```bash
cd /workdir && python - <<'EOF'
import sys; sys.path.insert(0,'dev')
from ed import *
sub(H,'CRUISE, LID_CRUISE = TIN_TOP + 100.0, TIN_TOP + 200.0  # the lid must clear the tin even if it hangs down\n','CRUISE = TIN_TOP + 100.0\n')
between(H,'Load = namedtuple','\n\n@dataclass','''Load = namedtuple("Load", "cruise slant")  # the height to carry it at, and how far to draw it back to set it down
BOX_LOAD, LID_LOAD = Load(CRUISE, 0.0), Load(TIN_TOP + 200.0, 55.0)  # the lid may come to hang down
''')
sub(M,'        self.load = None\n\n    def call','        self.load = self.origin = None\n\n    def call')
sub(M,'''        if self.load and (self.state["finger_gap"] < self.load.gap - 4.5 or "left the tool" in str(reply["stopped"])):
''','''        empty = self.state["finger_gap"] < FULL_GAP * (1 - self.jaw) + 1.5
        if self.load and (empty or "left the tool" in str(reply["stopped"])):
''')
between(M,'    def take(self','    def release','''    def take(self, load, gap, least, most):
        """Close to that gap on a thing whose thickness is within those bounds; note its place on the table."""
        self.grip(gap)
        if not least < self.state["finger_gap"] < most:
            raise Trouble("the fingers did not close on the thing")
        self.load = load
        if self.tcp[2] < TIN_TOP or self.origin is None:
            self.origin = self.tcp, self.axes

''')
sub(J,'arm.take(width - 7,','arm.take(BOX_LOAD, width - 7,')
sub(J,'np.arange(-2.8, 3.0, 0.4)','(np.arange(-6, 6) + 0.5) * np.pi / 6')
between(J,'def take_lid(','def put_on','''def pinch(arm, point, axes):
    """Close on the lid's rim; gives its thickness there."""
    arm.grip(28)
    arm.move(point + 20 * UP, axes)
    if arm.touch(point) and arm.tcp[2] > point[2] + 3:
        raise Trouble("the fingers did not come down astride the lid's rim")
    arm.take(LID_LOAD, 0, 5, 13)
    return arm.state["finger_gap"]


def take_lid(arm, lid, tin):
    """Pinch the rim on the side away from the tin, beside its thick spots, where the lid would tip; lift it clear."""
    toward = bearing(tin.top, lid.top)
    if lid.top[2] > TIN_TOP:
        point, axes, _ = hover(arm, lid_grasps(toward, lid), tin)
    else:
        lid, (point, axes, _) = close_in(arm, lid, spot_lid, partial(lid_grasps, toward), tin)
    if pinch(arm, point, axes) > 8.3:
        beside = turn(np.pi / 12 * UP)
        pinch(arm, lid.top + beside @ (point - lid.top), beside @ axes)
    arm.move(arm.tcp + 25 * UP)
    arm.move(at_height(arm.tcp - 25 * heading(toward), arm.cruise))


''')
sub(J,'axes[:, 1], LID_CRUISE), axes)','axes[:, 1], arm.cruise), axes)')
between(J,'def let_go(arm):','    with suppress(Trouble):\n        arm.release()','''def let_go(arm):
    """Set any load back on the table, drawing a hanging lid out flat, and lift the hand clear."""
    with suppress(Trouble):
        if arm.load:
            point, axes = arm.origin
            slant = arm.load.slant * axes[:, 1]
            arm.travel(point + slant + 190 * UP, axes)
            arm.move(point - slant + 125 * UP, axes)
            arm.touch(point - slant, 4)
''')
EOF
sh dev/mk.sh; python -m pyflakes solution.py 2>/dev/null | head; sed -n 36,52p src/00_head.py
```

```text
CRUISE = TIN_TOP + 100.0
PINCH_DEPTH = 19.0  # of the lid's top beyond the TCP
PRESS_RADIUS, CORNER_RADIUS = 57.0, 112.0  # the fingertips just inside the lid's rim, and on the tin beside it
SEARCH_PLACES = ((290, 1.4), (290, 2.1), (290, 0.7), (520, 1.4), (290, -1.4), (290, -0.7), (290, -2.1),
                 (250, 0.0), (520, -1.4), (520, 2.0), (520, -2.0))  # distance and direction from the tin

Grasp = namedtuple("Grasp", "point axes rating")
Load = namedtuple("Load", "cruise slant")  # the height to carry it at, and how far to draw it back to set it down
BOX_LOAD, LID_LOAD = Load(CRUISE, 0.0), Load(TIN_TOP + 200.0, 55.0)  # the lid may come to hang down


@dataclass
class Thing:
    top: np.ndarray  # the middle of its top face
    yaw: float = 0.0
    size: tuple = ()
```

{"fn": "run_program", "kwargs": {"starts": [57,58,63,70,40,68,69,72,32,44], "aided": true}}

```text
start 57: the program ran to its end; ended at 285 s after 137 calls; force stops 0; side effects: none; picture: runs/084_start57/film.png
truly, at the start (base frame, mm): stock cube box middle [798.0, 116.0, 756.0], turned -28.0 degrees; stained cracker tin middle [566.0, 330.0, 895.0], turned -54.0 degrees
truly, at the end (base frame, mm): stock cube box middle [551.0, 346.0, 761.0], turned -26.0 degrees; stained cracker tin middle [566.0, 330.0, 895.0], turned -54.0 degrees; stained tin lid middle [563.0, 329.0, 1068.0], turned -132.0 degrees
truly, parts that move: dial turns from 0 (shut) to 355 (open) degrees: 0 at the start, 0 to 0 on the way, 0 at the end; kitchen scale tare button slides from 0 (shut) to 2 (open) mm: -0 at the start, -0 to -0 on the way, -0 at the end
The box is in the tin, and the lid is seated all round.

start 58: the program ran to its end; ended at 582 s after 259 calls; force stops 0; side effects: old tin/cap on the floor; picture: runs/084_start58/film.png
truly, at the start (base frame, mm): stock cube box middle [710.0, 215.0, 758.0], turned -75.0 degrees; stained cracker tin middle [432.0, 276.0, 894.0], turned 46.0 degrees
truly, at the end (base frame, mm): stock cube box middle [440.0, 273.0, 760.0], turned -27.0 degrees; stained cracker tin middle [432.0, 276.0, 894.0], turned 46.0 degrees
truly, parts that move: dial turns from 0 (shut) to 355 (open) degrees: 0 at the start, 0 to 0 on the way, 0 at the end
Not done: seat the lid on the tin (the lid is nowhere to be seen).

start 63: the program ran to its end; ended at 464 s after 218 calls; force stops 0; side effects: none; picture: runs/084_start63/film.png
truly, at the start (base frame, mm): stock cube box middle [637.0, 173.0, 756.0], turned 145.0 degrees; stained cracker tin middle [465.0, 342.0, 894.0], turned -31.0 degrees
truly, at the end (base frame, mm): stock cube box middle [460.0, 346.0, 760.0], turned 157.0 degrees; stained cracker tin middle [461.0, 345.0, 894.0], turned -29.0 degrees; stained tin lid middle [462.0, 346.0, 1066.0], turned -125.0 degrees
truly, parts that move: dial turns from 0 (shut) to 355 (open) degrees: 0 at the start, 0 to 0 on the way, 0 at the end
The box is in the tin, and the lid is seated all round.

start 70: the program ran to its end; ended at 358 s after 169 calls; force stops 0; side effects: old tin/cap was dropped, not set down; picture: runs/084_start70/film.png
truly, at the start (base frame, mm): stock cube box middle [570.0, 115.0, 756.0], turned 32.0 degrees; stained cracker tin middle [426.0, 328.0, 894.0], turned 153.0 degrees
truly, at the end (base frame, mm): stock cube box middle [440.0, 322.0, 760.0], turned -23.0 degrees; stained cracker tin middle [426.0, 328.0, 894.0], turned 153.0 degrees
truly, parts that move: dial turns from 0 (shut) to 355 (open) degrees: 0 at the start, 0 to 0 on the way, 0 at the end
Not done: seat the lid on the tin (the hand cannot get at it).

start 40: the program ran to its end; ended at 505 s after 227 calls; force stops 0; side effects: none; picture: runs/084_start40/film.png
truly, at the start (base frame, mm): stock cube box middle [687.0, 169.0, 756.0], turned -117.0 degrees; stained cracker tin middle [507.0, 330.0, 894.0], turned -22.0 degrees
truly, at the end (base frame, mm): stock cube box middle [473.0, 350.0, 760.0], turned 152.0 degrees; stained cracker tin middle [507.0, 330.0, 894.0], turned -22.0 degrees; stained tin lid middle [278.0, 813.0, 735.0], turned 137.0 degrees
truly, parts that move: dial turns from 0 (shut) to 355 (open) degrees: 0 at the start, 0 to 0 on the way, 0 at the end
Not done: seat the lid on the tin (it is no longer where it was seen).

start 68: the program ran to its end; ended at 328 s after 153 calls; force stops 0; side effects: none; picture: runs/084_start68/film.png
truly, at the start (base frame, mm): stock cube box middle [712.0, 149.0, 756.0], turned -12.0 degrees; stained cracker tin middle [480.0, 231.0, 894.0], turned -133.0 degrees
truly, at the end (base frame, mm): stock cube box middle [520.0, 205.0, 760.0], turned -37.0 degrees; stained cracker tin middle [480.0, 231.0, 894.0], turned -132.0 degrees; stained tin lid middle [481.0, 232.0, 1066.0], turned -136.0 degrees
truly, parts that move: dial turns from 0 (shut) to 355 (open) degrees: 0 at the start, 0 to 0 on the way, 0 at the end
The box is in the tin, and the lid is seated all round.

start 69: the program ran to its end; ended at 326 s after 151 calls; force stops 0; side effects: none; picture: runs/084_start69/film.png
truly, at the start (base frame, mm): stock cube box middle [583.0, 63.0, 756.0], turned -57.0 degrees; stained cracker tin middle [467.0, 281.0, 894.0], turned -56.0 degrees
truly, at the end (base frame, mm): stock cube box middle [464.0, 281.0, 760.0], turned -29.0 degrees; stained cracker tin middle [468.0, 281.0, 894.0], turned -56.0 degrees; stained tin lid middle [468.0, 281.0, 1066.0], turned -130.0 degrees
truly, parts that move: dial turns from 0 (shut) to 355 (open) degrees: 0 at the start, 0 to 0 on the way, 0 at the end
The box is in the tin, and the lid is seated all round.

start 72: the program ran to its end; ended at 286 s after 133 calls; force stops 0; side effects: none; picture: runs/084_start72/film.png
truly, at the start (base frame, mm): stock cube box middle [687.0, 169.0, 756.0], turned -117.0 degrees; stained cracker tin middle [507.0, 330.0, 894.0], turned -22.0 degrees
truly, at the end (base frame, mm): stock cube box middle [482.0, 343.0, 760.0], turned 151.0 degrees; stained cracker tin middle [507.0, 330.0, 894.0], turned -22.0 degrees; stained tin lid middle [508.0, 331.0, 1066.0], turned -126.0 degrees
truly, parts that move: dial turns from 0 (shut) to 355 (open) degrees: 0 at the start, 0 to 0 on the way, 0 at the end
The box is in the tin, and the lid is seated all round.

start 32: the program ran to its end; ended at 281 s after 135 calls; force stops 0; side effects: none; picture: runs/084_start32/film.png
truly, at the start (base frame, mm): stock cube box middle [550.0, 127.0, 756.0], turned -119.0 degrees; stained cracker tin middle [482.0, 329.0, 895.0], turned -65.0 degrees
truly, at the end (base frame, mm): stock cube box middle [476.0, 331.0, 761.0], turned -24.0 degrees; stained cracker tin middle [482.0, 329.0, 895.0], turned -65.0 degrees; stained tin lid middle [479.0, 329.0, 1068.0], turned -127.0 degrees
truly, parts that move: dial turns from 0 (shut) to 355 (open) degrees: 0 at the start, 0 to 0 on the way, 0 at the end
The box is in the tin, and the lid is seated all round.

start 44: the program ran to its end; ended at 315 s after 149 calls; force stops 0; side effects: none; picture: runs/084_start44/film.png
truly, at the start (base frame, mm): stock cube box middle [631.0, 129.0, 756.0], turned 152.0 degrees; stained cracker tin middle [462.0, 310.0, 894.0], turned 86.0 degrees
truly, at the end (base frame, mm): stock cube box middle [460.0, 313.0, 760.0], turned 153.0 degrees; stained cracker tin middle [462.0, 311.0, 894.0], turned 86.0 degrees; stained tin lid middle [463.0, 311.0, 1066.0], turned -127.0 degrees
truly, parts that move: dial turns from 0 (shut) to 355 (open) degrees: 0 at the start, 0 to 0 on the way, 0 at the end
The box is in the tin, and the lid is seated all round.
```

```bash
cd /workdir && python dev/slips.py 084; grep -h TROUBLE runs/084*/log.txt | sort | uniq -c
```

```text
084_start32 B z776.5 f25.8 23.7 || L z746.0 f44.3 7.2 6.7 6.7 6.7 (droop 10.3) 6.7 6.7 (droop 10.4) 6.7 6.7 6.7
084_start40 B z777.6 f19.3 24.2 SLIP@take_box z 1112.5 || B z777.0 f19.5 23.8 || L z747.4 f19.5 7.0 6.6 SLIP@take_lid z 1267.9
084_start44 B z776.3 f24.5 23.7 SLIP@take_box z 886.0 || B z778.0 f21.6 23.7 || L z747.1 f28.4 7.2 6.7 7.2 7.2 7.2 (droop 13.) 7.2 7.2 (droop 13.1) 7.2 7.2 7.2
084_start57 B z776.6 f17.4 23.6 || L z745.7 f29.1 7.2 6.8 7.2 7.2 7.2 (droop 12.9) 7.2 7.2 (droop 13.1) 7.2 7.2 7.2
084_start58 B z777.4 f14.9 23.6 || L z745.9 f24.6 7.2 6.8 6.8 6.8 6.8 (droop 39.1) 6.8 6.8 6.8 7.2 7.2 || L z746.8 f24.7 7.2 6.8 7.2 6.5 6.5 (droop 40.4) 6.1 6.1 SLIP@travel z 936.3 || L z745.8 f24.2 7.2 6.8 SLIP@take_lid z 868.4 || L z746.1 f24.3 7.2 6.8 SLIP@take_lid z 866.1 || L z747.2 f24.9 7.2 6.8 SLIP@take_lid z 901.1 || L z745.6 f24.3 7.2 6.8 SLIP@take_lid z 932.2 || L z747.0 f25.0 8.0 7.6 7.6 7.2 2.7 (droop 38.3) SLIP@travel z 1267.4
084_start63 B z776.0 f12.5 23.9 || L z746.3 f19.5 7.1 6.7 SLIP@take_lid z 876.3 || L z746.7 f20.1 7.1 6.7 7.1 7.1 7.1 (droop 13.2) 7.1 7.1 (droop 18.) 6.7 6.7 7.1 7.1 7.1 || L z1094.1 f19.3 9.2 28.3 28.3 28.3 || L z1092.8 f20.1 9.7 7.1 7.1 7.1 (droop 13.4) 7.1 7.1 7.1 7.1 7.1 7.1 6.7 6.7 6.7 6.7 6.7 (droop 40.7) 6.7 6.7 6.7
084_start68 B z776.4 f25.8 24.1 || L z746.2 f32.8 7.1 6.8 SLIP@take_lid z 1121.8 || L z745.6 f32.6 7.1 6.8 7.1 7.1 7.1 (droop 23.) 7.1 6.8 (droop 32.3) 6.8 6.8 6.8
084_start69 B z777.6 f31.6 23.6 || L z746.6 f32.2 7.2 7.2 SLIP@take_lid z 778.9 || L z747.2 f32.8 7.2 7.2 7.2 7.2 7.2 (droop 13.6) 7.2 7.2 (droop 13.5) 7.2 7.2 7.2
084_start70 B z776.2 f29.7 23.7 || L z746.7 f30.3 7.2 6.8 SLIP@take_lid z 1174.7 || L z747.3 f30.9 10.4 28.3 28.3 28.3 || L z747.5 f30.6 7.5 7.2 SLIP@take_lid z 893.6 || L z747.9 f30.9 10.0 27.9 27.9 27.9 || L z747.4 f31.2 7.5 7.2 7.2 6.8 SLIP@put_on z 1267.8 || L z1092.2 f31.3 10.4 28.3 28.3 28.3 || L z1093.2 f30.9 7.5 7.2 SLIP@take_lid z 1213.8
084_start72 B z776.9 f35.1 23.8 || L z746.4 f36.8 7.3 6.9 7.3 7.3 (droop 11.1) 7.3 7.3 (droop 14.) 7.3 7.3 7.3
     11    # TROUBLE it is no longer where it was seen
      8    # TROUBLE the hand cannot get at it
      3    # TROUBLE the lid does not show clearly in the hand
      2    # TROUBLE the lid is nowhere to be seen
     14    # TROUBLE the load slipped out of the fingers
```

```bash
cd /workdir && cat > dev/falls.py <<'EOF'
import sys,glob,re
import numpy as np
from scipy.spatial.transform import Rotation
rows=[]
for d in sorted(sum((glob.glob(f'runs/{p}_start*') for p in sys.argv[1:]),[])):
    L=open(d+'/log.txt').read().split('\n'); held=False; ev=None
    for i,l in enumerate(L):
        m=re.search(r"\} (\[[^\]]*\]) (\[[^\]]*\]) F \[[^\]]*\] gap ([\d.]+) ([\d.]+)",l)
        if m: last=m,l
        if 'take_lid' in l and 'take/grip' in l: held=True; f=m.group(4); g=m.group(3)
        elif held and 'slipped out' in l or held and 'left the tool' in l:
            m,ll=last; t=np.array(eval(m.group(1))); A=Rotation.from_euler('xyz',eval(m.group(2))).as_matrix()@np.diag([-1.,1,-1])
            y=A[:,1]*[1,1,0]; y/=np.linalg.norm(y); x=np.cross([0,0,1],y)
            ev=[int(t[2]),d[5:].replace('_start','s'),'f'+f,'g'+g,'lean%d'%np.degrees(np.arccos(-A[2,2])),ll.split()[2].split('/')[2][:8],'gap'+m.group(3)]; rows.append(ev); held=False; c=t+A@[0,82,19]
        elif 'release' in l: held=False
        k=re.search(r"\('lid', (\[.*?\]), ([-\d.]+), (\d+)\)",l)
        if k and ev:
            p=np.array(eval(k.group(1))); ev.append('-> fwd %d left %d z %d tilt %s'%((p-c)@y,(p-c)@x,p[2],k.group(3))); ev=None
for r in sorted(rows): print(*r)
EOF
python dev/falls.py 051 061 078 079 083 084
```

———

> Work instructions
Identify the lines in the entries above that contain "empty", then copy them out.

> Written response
''','''        empty = self.state["finger_gap"] < FULL_GAP * (1 - self.jaw) + 1.5
        if self.load and (empty or "left the tool" in str(reply["stopped"])):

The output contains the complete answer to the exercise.